We can make remember somebody of something he never lived.

WHY

We saw in another article that we can physically implant a false memory in brains of mice1. But it is also possible to suggest good enough a false memory so the subject believes that he lived what he is told and is even able to remember details that were not even told to him.

HOW

You know, with a little of persuasion, you certainly managed already to make believe your colleague Michael that John won’t get back to work anymore because he had decided to manage a dairy with an old acquaintance, 500 miles away of the office. And when John came back to the office one week later at the end of his holidays, he did not understand why Michael asked him what went wrong with the dairy … And all the colleagues had a good laugh.

Well, in the same order of idea, researchers have managed to persuade subjects that they had lived certain things that they not lived in fact!

During an experiment, Stephen Lindsay and his team managed to persuade 50 % of their guinea pigs that they had made a flight in hot-air balloon in their youth, what was false, by presenting them forged photographs2.

So that the transplant has a chance to be a success, three factors must be respected: the false memory must be plausible, the subject has to build itself a mental representation of it and the memory should not seem to be produced by a trance at the time of its construction, but by the recollection of a reliable information3.

Other factors are facilitators, for example the emotional implication of the subject in the false memory. If the false memory doesn’t make taking place particular emotion, it has only few chances to be retained by the subject. On the other hand, if it calls on to feelings to the subject, it has more chances to be accepted by this one, and that’s particularly true if the feelings called by the memory are negative: then the false memory will be rather precise.
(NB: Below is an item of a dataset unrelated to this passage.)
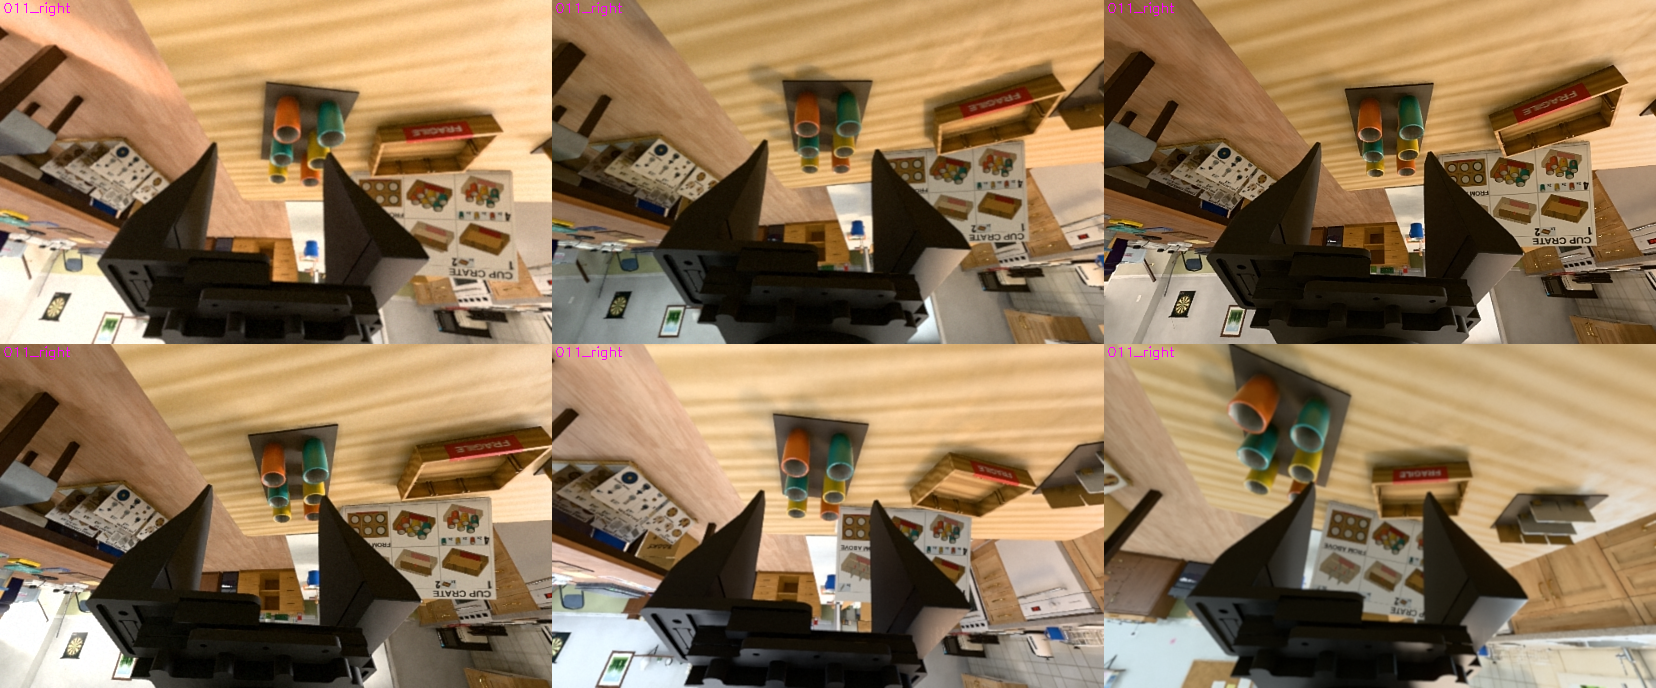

In 2008, Stephen Porter and his team made an experiment illustrating this phenomenon4: they incite a group of subjects to remember passed public events, some of them being false ones. The conclusion of the study is that the false positive or negative events are more easily accepted than those having no “emotional particular color”, and that those having a negative connotation generate more precise false memories to the subjects than those having a positive connotation. Stephen Porter’s theory to explain this phenomenon is an evolutionary one: according to him, it is crucial for the survival to remember negative events, no matter what the individual lived them actually or that they are reported to him by a reliable source. Therefore, the brain is more inclined to produce false precise memories for events of this nature5.

WHAT CAN BE DONE WITH IT

The conclusion of all this is that it is necessary to be wary of your own bad memories: they are actually the least reliable ones, because they are the ones that we are the most inclined to forge, if circumstances are gathered! And it is necessary to be aware that, as our memories influence our reading of the present, we need to wonder about the reasons which urge us to perceive as “viscerally negatives” certain events of our everyday life and, in a more general way, the current events reported in newspapers… Hopefully this article leaves you a long-lasting memory, see you!

 

Look further / Useful link(s)

Notes

 1■ Article « False memories in your brain »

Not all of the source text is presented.